I moved to Australia seven years ago from Aotearoa New Zealand. I’m pleased that old friends remember me despite the Tasman sea (Te Tai-o-Rēhua) between us (a so called “marginal sea” of the Pacific Ocean (Te Moana-nui-a-Kiwa). I was chuffed to accept the invitation from Asians Supporting Tino Rangatiratanga to be on a panel: Conversations on Tangata Whenua and Asian solidarity with Tze Ming Mok, Aaryn Hulme-Niuapu, Sue Gee, Arama Rata, me and Sina Brown-Davis.
This session will be an exploration of the experiences of tangata whenua and Asian activists who are working toward decolonisation and how we can strengthen cross-cultural solidarity against colonialism and racism. We will reflect on learnings of the past and imagine ways that we can move forward together to a just future.
As part of a phenomenal four day program in the fifth Social Movements, Resistance, and Social Change Conference: Activating Collectivity: Aroha and Power hosted online and in Te Whanganui-a-Tara (Wellington).
It engages with the ongoing question of how we honour Indigenous knowledges, learn from the spirit and tikanga animating struggles, and work in genuine togetherness for the deep structural change that our planet and people urgently need. This year’s theme also provides space for responding to social issues and movements as they continue to unfold around us. In response to the Black Lives Matter movement, for instance, ‘Activating Collectivity: Aroha and Power’ also engages with questions of how we situate ourselves as allies and accomplices, confront racism within and between our communities, and expand our networks and solidarities. Our theme asks how our imaginings of collectivity, aroha, and power have been activated and constrained, and how we can extend them as a basis for liberation.
One of the questions we engaged in as a panel was about our entry point into this kaupapa of Tangata Whenua and Asian solidarity. This took me down memory lane. It began with helping fund raise for the Hoani Waititi Marae in the late seventies when my family moved to West Auckland from Nairobi, Kenya.
Most of my experiences with tangata whenua were through Pākehā institutions. In the eighties when I was doing my nursing education at AUT, I joined a trip to the Ureweras and enjoyed regular noho marae at Hato Petera school for boys, across the road from the Akoranga campus. However, most of my experiences didn’t really help me make sense of my place in the colonial sandwich (Avtar Brah). It’s only when I started reading Xicana feminism like This Bridge called my back, Black feminists like Audre Lorde and bell hooks, that I started developing a vocabulary for my own experiences.

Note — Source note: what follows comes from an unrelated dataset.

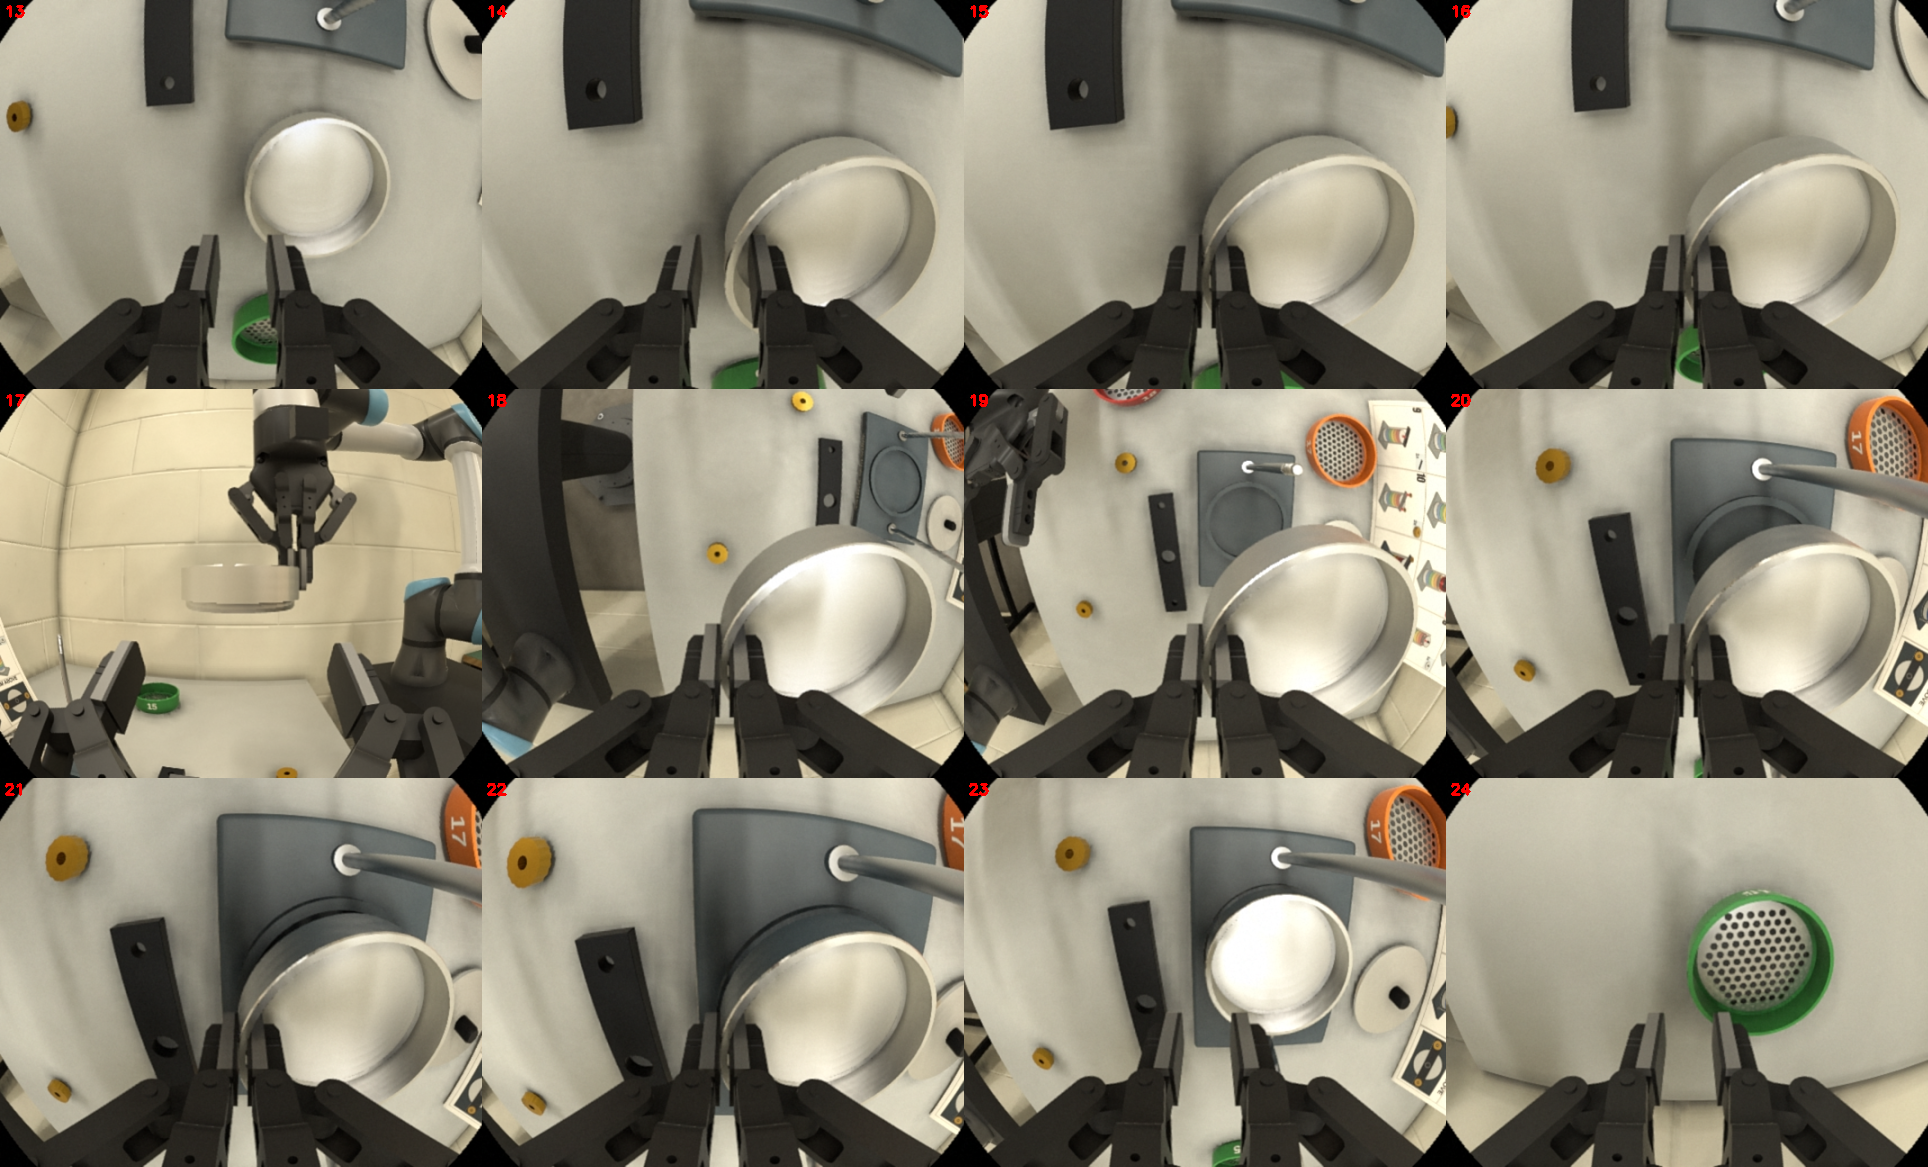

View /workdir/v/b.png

Thank goodness for theory. In 2004 I set up the Aotearoa Ethnic Network email list and then a journal with the brilliant artistic and design talents of Andy Williamson as a way of problematising the unique to New Zealand term to describe people who are neither Maori, Pākehā or Tangata Pasifika. As Tze Ming quipped in the webinar “before we had a group for ethnics”. From this network, we also developed a journal and you can see some of the covers from the issues below. I’m going to revamp my website soon so will share the archive and contents in full.
Back in the day (2012) Philipa K Smith used a case study from AEN in her PhD and a subsequent publication: New Zealanders on the Net: Discourses of National Identities in Cyberspace. Smith used a discourse-historical approach of critical discourse analysis, emphasising the role of power and ideology in the construction of identities.
I also helped develop the Tangata Tiriti interactive workbook in 2006 which has accurate information about the Treaty of Waitangi in plain English for migrants. I’ve also written an essay for Tangatawhenua.com for the Are we there yet? series, a prelude to the election in November 2011, with a focus on the ‘wish list’ of Generation Xers; their hopes, dreams, aspirations and vision for New Zealand society. I wrote:
I began this piece by talking about my family’s welcome to New Zealand through consumer capitalism at Foodtown. On reflection, the supermarket is an apt metaphor for migration, both for the visibility and promise of its products and for the invisibility of its processes. Neoliberal narratives of individualism and ‘choice’ render invisible both the dispossession of the local and Indigenous and the economic imbalance necessary for the movement of goods and people to the West in order for capitalism to flourish. Yet if these two aspects of migration were made visible, in the same way that more ethical consumptive practices are becoming a feature of contemporary life then other kinds of relationships might be made possible. In the case of ethnic communities, direct negotiation with Maori for a space where Indigenous Maori claims for tino rangatiratanga, sovereignty and authority are supported while the mana of newcomers to Aotearoa is upheld hold promise.
Thanks friends Menghzu Fu and Kirsty the chance to do some walking down memory lane and also to consider what kind of future I might be able to contribute to both in Aotearoa where my family still live and here on the unceded lands of the people of the Kulin Nation.